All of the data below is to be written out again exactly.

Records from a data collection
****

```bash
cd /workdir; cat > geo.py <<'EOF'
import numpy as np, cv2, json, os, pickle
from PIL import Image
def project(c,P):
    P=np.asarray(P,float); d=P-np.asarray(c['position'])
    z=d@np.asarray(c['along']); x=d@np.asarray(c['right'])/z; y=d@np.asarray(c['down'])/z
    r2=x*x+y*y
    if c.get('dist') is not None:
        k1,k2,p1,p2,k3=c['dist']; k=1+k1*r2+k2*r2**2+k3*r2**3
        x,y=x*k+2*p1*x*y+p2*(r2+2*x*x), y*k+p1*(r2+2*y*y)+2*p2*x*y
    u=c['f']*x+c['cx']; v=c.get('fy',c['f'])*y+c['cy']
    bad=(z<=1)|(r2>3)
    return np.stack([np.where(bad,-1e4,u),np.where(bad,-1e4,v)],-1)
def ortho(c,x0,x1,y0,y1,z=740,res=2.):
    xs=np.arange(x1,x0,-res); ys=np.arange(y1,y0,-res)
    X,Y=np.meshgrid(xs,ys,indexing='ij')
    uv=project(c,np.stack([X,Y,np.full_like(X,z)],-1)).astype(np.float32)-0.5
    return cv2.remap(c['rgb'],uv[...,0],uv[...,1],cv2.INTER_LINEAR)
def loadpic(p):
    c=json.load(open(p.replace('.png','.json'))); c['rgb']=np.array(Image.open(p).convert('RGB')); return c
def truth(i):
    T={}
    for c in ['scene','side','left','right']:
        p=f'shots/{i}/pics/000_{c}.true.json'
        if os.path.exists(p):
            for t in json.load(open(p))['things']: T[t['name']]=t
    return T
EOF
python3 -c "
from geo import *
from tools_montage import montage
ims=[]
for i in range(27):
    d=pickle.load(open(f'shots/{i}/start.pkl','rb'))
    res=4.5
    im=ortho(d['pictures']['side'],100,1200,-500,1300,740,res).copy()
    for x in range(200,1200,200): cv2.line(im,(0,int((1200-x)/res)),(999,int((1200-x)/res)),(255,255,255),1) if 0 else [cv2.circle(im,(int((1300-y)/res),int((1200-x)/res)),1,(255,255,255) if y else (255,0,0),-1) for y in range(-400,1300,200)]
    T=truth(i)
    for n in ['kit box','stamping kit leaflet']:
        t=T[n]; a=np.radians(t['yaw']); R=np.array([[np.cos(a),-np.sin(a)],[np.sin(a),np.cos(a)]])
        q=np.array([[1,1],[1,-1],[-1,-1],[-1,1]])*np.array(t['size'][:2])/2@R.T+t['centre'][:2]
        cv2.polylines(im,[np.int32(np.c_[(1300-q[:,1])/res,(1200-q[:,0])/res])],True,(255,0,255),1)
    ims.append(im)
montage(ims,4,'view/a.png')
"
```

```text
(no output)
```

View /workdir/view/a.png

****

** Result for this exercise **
```bash
cd /workdir; cat > geo.py <<'EOF'
import numpy as np, cv2, json, os, pickle
from PIL import Image
def project(c,P):
    P=np.asarray(P,float); d=P-np.asarray(c['position'])
    z=d@np.asarray(c['along']); x=d@np.asarray(c['right'])/z; y=d@np.asarray(c['down'])/z
    r2=x*x+y*y
    if c.get('dist') is not None:
        k1,k2,p1,p2,k3=c['dist']; k=1+k1*r2+k2*r2**2+k3*r2**3
        x,y=x*k+2*p1*x*y+p2*(r2+2*x*x), y*k+p1*(r2+2*y*y)+2*p2*x*y
    u=c['f']*x+c['cx']; v=c.get('fy',c['f'])*y+c['cy']
    bad=(z<=1)|(r2>3)
    return np.stack([np.where(bad,-1e4,u),np.where(bad,-1e4,v)],-1)
def ortho(c,x0,x1,y0,y1,z=740,res=2.):
    xs=np.arange(x1,x0,-res); ys=np.arange(y1,y0,-res)
    X,Y=np.meshgrid(xs,ys,indexing='ij')
    uv=project(c,np.stack([X,Y,np.full_like(X,z)],-1)).astype(np.float32)-0.5
    return cv2.remap(c['rgb'],uv[...,0],uv[...,1],cv2.INTER_LINEAR)
def loadpic(p):
    c=json.load(open(p.replace('.png','.json'))); c['rgb']=np.array(Image.open(p).convert('RGB')); return c
def truth(i):
    T={}
    for c in ['scene','side','left','right']:
        p=f'shots/{i}/pics/000_{c}.true.json'
        if os.path.exists(p):
            for t in json.load(open(p))['things']: T[t['name']]=t
    return T
EOF
python3 -c "
from geo import *
from tools_montage import montage
ims=[]
for i in range(27):
    d=pickle.load(open(f'shots/{i}/start.pkl','rb'))
    res=4.5
    im=ortho(d['pictures']['side'],100,1200,-500,1300,740,res).copy()
    for x in range(200,1200,200): cv2.line(im,(0,int((1200-x)/res)),(999,int((1200-x)/res)),(255,255,255),1) if 0 else [cv2.circle(im,(int((1300-y)/res),int((1200-x)/res)),1,(255,255,255) if y else (255,0,0),-1) for y in range(-400,1300,200)]
    T=truth(i)
    for n in ['kit box','stamping kit leaflet']:
        t=T[n]; a=np.radians(t['yaw']); R=np.array([[np.cos(a),-np.sin(a)],[np.sin(a),np.cos(a)]])
        q=np.array([[1,1],[1,-1],[-1,-1],[-1,1]])*np.array(t['size'][:2])/2@R.T+t['centre'][:2]
        cv2.polylines(im,[np.int32(np.c_[(1300-q[:,1])/res,(1200-q[:,0])/res])],True,(255,0,255),1)
    ims.append(im)
montage(ims,4,'view/a.png')
"
```

```text
(no output)
```

View /workdir/view/a.png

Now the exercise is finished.